Spiritual Practices come and go in and out of our lives all the time. They begin when we are just children. At some point we decide to take them on for ourselves and go from there.
I teach at an elementary school. Every year we work very hard to maintain a community that is safe, caring, and accepting for our children.
We also want to extend their learning beyond the state mandated curriculum to include those skills and practices that will build integrity and character so they will know how to share justice and compassion in the world they are about to face.
To this end we have several procedures in place that enable us to provide an environment that nurtures and cares for each student enrolled. We use encouragement, praise, special time with staff and peers, certificates and awards to encourage and reinforce those behaviors that we feel will help them become contributing citizens in society.

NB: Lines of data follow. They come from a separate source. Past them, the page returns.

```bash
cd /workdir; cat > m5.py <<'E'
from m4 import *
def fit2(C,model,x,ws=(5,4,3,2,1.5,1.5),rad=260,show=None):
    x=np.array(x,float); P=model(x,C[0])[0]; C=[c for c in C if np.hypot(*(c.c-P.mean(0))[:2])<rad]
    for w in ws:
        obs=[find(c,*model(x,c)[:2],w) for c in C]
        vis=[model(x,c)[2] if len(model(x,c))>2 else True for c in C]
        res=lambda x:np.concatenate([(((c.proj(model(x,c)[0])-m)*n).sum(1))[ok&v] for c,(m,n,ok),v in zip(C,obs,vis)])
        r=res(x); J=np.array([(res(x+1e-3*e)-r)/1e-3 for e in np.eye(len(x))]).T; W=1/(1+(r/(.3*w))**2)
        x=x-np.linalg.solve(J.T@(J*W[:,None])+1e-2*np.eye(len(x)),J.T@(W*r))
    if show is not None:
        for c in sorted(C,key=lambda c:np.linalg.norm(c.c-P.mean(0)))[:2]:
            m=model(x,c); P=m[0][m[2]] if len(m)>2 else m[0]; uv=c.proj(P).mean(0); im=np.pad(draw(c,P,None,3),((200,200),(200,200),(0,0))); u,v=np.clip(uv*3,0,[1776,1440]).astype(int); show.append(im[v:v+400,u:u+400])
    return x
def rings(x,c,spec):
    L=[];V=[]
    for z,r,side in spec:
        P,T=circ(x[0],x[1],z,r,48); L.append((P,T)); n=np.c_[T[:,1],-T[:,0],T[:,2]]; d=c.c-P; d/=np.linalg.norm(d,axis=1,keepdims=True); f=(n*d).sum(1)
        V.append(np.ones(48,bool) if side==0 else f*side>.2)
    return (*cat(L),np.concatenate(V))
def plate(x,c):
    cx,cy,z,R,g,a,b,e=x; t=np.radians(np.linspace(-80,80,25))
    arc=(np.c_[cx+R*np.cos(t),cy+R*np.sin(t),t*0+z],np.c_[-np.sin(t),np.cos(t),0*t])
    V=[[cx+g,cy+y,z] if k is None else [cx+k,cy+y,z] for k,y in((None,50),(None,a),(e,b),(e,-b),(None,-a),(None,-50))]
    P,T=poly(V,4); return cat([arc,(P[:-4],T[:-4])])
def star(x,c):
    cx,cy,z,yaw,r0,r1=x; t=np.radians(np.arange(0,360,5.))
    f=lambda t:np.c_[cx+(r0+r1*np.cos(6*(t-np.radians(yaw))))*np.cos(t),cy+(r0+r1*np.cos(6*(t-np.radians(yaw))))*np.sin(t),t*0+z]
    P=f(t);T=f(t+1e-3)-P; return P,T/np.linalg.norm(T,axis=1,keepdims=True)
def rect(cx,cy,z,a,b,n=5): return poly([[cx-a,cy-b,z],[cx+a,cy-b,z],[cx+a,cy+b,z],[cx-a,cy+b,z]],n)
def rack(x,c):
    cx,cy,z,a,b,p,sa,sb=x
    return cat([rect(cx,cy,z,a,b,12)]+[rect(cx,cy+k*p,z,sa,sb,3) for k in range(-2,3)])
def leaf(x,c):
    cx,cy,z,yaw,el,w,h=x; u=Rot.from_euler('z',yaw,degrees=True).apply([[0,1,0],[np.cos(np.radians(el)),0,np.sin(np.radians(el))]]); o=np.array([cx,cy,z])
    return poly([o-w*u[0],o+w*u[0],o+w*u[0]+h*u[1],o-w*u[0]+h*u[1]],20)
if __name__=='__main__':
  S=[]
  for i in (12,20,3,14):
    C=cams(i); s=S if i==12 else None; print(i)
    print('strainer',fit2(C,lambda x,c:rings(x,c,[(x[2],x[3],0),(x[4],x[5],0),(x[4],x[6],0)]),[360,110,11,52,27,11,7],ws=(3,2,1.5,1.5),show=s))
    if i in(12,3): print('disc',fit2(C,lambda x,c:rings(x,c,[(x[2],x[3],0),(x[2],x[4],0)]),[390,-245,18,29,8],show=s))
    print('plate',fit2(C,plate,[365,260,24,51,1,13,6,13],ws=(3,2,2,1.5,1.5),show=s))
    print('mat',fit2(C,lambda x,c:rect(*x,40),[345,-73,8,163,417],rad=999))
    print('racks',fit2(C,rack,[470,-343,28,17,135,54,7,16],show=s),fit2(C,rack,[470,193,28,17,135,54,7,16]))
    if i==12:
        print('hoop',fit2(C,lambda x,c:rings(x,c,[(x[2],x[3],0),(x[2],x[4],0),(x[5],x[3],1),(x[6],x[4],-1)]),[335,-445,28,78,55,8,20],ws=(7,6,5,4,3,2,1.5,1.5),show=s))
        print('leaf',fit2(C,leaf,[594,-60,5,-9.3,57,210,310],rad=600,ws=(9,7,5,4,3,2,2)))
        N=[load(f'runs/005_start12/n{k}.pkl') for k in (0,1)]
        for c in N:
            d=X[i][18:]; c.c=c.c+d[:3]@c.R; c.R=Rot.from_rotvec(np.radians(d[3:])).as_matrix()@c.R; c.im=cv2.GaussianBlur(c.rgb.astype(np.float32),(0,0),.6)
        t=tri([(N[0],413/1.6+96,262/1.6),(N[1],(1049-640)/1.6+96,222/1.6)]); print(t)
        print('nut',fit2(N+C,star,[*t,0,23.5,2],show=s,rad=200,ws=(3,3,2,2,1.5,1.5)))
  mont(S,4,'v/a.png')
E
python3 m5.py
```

I wonder sometimes if our reward systems really work or if they are an outside stamp of approval for a very inside process. At some point the process should be reward enough.
This is the way it is with spiritual practices. I used to think that I needed to find ‘the’ one practice that would provide all of the answers to all of life’s questions. Doesn’t exist.
My spirituality is more of a tending to my practice kind of journey. Some truths are non- negotiable. Many others are just tiny seeds of thought that will take me many many years to nurture into something that I “show up for” every day.
I believe that each and every one of us has a spiritual practice – named or unnamed. I think that naming it – at some point – is a good thing.
What are you learning? What are you teaching others? Are you the master or the apprentice? What are your loves studying about? Do you know why? What are you hearing in the depths of your soul that you are responding to on a daily basis?
Let it be guided by love, as you are apprenticed in your journey take a few moments to look around and see if there is someone around you who needs a shout out along the path
When your soul calls out to you – listen.